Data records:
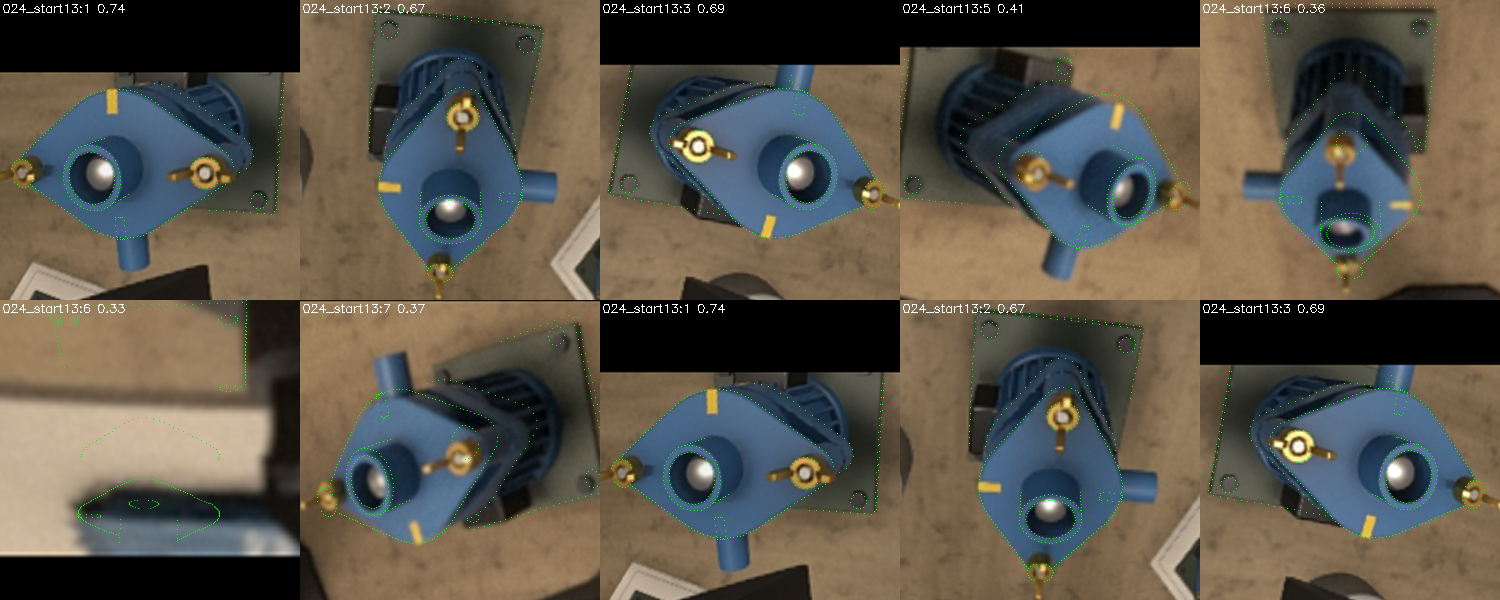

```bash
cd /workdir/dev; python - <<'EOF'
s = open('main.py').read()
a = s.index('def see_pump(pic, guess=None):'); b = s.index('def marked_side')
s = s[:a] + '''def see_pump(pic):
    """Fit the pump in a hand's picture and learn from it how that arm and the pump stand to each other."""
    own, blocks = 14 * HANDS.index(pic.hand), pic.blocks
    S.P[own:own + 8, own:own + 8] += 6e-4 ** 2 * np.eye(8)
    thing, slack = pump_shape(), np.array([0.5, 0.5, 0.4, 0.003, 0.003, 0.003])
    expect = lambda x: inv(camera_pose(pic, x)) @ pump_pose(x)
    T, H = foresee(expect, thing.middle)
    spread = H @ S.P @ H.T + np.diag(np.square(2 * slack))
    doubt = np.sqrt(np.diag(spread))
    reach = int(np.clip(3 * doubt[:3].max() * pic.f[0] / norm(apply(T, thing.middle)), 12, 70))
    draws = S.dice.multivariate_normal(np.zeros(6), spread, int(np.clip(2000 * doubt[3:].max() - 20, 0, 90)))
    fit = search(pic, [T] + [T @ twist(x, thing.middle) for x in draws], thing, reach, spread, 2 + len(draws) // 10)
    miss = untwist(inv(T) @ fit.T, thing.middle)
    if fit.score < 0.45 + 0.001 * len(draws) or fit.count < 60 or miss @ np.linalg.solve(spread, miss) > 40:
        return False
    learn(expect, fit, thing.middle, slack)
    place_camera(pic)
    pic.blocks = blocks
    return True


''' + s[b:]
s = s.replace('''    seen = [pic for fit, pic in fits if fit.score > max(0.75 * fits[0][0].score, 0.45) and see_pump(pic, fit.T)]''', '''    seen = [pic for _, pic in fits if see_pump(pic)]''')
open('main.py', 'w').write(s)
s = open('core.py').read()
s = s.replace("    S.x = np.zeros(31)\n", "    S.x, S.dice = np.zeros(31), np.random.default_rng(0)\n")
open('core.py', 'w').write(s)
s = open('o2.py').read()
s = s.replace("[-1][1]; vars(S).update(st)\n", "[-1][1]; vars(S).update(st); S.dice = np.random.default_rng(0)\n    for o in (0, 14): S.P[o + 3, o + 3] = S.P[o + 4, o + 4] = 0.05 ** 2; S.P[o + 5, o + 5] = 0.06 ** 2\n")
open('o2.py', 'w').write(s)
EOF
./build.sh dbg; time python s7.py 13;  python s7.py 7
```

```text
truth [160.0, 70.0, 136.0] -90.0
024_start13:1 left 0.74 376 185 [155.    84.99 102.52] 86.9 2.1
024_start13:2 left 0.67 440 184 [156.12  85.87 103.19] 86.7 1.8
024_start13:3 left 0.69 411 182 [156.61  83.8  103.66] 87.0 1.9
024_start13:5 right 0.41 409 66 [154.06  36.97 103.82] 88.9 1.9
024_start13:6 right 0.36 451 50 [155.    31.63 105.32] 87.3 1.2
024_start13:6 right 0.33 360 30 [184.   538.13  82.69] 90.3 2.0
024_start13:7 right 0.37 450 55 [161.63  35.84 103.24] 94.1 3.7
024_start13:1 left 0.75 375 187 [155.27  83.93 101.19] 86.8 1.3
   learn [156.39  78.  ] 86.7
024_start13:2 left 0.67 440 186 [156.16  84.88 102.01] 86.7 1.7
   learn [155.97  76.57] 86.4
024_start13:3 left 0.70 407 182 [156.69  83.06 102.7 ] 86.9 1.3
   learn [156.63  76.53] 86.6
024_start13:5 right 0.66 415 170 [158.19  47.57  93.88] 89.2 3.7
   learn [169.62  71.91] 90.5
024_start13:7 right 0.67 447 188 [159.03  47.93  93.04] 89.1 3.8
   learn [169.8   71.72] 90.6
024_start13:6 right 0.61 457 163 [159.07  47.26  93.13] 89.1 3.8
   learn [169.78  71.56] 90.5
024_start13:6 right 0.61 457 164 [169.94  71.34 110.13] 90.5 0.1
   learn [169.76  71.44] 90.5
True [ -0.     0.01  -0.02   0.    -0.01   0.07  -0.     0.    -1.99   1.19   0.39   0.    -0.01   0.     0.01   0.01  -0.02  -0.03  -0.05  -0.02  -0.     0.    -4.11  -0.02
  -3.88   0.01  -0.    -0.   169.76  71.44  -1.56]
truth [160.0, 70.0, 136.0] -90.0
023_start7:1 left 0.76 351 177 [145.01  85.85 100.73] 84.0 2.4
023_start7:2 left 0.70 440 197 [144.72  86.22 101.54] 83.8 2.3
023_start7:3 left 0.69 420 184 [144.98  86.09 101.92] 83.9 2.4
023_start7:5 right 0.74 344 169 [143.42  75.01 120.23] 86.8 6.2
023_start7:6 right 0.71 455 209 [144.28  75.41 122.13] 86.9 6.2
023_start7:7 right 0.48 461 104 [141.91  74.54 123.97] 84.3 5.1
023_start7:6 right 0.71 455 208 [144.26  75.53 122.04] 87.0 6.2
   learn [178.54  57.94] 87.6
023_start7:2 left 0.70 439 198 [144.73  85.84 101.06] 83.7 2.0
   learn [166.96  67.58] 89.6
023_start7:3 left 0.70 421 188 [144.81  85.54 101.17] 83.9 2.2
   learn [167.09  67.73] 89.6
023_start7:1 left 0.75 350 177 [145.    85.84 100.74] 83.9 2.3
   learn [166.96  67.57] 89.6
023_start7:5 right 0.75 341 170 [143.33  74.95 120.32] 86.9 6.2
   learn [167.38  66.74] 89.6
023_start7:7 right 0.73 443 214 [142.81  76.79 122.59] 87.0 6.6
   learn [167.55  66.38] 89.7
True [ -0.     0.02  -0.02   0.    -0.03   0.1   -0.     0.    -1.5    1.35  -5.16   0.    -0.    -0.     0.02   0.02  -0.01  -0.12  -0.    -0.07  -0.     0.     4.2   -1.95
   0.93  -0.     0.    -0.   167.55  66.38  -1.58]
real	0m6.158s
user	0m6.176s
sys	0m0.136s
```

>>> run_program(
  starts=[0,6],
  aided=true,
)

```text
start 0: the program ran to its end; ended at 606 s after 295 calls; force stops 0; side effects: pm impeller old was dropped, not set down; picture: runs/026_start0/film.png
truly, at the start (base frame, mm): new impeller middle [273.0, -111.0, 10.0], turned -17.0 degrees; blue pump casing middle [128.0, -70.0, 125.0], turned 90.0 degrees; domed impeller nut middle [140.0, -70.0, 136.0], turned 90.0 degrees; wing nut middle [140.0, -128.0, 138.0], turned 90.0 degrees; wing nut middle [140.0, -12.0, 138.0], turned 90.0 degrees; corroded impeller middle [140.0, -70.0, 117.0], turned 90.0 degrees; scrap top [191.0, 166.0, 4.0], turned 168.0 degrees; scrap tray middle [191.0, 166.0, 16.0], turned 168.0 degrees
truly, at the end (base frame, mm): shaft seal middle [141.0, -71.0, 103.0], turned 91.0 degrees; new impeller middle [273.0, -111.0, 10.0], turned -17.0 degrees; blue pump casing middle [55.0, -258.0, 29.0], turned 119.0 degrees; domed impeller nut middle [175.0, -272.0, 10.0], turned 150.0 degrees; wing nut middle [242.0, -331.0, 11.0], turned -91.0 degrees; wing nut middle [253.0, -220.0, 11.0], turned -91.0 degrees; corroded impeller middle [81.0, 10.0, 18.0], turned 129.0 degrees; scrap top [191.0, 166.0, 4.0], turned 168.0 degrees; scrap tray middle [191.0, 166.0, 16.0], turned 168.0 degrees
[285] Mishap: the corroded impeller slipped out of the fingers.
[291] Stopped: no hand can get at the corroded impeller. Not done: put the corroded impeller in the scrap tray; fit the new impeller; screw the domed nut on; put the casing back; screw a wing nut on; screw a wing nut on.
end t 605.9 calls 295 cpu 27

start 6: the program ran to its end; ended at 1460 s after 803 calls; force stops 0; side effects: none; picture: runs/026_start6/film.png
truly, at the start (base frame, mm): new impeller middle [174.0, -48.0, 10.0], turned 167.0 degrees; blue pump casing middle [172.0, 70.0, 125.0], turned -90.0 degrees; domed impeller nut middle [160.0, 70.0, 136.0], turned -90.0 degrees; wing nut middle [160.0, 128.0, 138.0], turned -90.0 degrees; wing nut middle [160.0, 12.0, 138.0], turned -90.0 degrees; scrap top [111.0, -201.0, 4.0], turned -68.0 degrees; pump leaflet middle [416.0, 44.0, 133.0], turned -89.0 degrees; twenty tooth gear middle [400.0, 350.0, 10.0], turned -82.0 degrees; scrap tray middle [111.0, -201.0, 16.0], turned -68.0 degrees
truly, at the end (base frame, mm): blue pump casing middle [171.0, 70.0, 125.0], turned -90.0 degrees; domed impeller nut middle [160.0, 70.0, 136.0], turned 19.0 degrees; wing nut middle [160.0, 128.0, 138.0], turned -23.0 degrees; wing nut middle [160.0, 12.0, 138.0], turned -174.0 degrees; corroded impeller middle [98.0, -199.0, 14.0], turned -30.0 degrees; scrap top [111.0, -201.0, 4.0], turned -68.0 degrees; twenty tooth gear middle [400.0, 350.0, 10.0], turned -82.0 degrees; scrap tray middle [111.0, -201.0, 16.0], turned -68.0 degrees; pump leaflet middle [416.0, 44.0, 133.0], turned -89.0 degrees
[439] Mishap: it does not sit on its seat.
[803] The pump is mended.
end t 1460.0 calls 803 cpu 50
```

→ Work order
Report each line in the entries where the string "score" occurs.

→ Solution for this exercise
    if fit.score < 0.45 + 0.001 * len(draws) or fit.count < 60 or miss @ np.linalg.solve(spread, miss) > 40:
s = s.replace('''    seen = [pic for fit, pic in fits if fit.score > max(0.75 * fits[0][0].score, 0.45) and see_pump(pic, fit.T)]''', '''    seen = [pic for _, pic in fits if see_pump(pic)]''')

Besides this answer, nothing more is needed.